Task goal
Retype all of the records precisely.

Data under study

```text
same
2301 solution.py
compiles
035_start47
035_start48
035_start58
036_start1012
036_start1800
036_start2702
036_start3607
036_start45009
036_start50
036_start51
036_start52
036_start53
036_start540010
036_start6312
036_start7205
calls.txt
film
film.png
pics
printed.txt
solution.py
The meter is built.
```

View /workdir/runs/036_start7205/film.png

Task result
```text
same
2301 solution.py
compiles
035_start47
035_start48
035_start58
036_start1012
036_start1800
036_start2702
036_start3607
036_start45009
036_start50
036_start51
036_start52
036_start53
036_start540010
036_start6312
036_start7205
calls.txt
film
film.png
pics
printed.txt
solution.py
The meter is built.
```

View /workdir/runs/036_start7205/film.png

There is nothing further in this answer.